Helping young patients thrive beyond cancer.
Childhood cancer survivorship is a complex, multi-layered issue. Many young cancer patients face short- and long-term effects from their treatments across all areas of life – physically, psychologically, educationally, cognitively, vocationally, socially and financially.
The Survivorship and Living Well Impact Program supports the development of new interventions that prevent or reverse long-term treatment effects of cancer treatment on young patients.
The program’s scope encompasses physical, mental, and psychosocial health interventions. It also includes support for strategies to assist young patients in their transition to adulthood and the transfer of their medical care from the hospital setting to primary care.
The patient and family perspective is particularly important for the Survivorship and Living Well Impact Program, and our Patient and Family Advisory Committee plays a critical role in advising on survivorship areas of unmet need and critical gaps in care.
To mitigate the long-term impact of cancer treatments on children’s growth, development, health and overall quality of life, the primary goal of the Survivorship and Living Well Impact Program is to develop and implement a pioneering state-wide framework.
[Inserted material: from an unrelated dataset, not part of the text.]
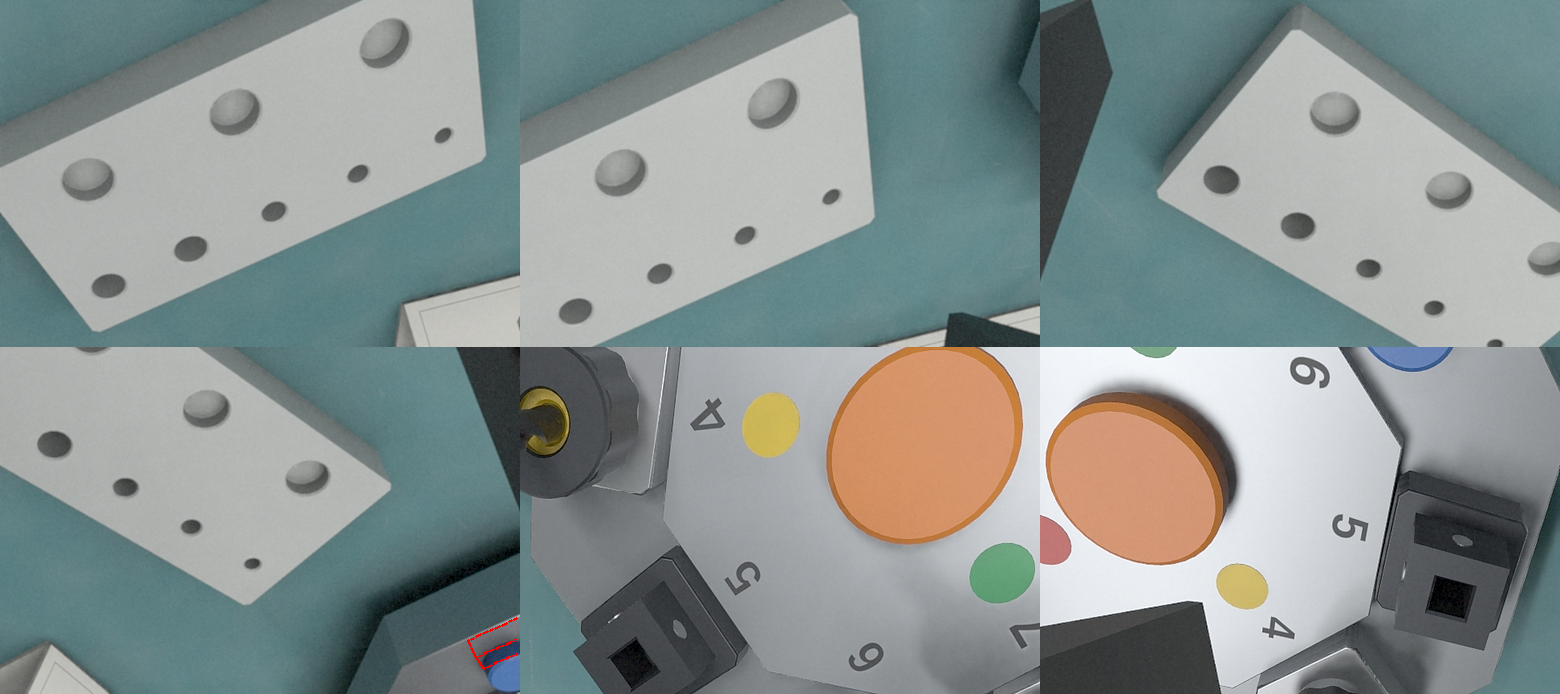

This program will be stakeholder-led, engaging survivors, families, clinicians, researchers, and policymakers in a collaborative process to co-design solutions.
This approach will allow us to identify the scale, scope and priorities of our work, whilst not losing sight of our goal to implement a comprehensive framework aligned with our vision for every child with cancer to survive and thrive.
A key priority is to ensure that we do not duplicate efforts that are already underway. Instead, we will focus on areas in which survivors are falling through the gaps as they navigate the challenges of life after cancer.
To further our impact, the Children’s Cancer CoLab will fund multi-disciplinary research that builds an evidence base for interventions that address key gaps in survivorship care. We will prioritise projects that harness and integrate our Innovation Accelerators, including a long-term outcomes registry and survivorship data.
Children’s Cancer CoLab is guided by scientific rigour across all our Impact Programs, and our comprehensive evaluation framework sets clear objectives to measure the impact of our funding. The potential impact resulting from our Survivorship and Living Well Impact Program is:
Improved quality of care with better health and life outcomes for young cancer patients.
Our program funding is allocated through a competitive process underpinned by robust expert review. We adopt scientific rigour to evaluate each proposal’s potential for impact and alignment with identified childhood cancer research and care priorities.